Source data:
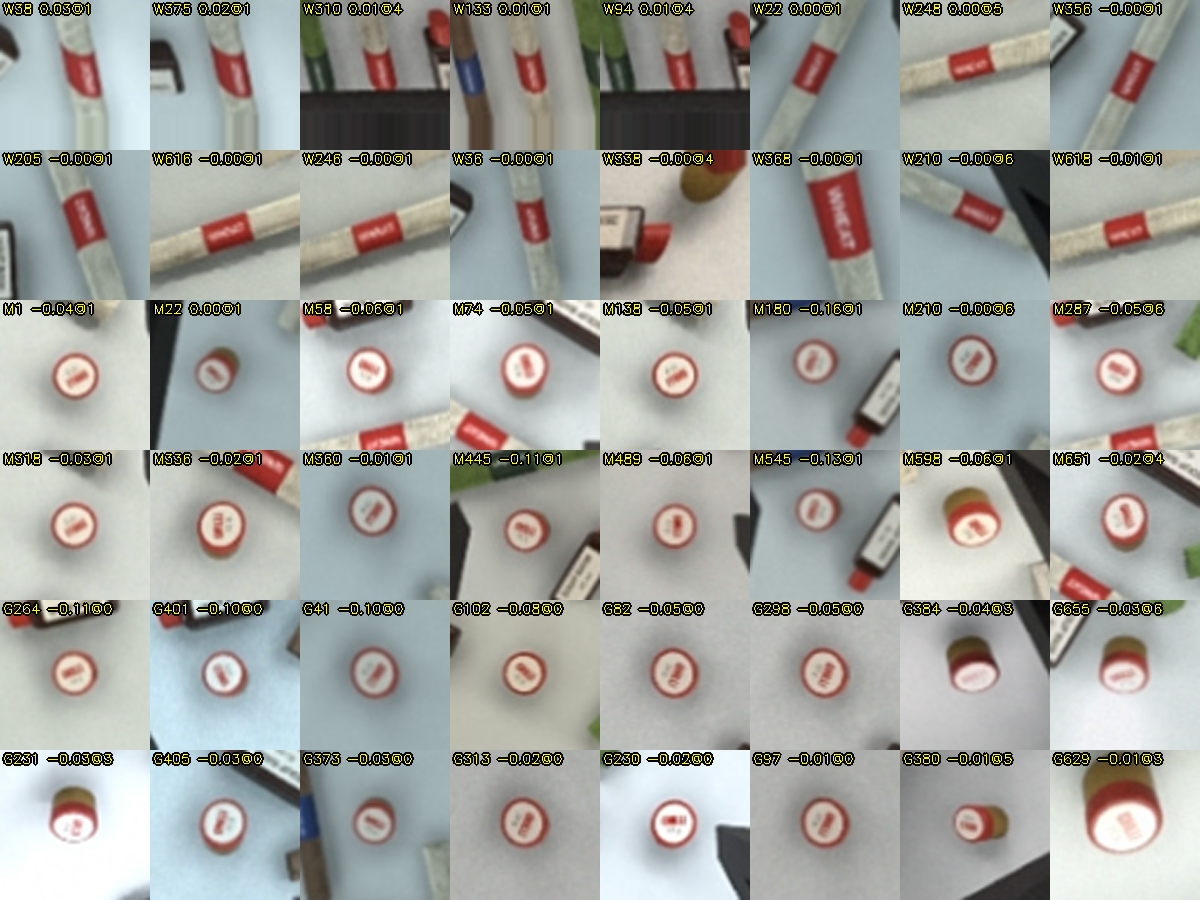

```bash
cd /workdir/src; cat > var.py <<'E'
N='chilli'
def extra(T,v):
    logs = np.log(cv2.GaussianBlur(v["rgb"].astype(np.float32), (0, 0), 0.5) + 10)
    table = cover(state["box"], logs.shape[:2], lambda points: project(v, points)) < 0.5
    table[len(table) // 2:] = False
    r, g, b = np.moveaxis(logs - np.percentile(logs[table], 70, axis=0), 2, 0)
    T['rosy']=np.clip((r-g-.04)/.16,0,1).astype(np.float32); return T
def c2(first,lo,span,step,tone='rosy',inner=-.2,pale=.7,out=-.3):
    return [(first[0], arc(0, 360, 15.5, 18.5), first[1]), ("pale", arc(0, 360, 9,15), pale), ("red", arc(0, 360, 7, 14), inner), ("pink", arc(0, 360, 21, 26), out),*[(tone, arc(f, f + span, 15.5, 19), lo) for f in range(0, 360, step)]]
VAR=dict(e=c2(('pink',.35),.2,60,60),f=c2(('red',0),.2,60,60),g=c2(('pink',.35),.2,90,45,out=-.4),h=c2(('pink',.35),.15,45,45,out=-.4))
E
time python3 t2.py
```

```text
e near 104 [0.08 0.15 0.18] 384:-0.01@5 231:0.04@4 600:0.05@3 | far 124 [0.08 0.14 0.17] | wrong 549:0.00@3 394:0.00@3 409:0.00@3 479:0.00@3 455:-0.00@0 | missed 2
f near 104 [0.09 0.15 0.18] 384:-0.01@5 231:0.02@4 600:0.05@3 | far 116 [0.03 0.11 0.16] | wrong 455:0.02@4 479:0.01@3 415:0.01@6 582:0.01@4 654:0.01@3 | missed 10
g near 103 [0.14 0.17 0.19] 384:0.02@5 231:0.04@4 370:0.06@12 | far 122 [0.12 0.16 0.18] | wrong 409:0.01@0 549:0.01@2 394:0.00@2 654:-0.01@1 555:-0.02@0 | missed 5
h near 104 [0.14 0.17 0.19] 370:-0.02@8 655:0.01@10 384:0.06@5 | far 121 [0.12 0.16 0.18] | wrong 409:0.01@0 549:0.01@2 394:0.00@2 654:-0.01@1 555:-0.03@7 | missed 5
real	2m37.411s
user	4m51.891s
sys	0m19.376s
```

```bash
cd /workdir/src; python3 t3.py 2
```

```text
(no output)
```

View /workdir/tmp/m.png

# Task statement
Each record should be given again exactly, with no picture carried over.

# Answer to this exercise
```bash
cd /workdir/src; cat > var.py <<'E'
N='chilli'
def extra(T,v):
    logs = np.log(cv2.GaussianBlur(v["rgb"].astype(np.float32), (0, 0), 0.5) + 10)
    table = cover(state["box"], logs.shape[:2], lambda points: project(v, points)) < 0.5
    table[len(table) // 2:] = False
    r, g, b = np.moveaxis(logs - np.percentile(logs[table], 70, axis=0), 2, 0)
    T['rosy']=np.clip((r-g-.04)/.16,0,1).astype(np.float32); return T
def c2(first,lo,span,step,tone='rosy',inner=-.2,pale=.7,out=-.3):
    return [(first[0], arc(0, 360, 15.5, 18.5), first[1]), ("pale", arc(0, 360, 9,15), pale), ("red", arc(0, 360, 7, 14), inner), ("pink", arc(0, 360, 21, 26), out),*[(tone, arc(f, f + span, 15.5, 19), lo) for f in range(0, 360, step)]]
VAR=dict(e=c2(('pink',.35),.2,60,60),f=c2(('red',0),.2,60,60),g=c2(('pink',.35),.2,90,45,out=-.4),h=c2(('pink',.35),.15,45,45,out=-.4))
E
time python3 t2.py
```

```text
e near 104 [0.08 0.15 0.18] 384:-0.01@5 231:0.04@4 600:0.05@3 | far 124 [0.08 0.14 0.17] | wrong 549:0.00@3 394:0.00@3 409:0.00@3 479:0.00@3 455:-0.00@0 | missed 2
f near 104 [0.09 0.15 0.18] 384:-0.01@5 231:0.02@4 600:0.05@3 | far 116 [0.03 0.11 0.16] | wrong 455:0.02@4 479:0.01@3 415:0.01@6 582:0.01@4 654:0.01@3 | missed 10
g near 103 [0.14 0.17 0.19] 384:0.02@5 231:0.04@4 370:0.06@12 | far 122 [0.12 0.16 0.18] | wrong 409:0.01@0 549:0.01@2 394:0.00@2 654:-0.01@1 555:-0.02@0 | missed 5
h near 104 [0.14 0.17 0.19] 370:-0.02@8 655:0.01@10 384:0.06@5 | far 121 [0.12 0.16 0.18] | wrong 409:0.01@0 549:0.01@2 394:0.00@2 654:-0.01@1 555:-0.03@7 | missed 5
real	2m37.411s
user	4m51.891s
sys	0m19.376s
```

```bash
cd /workdir/src; python3 t3.py 2
```

```text
(no output)
```

View /workdir/tmp/m.png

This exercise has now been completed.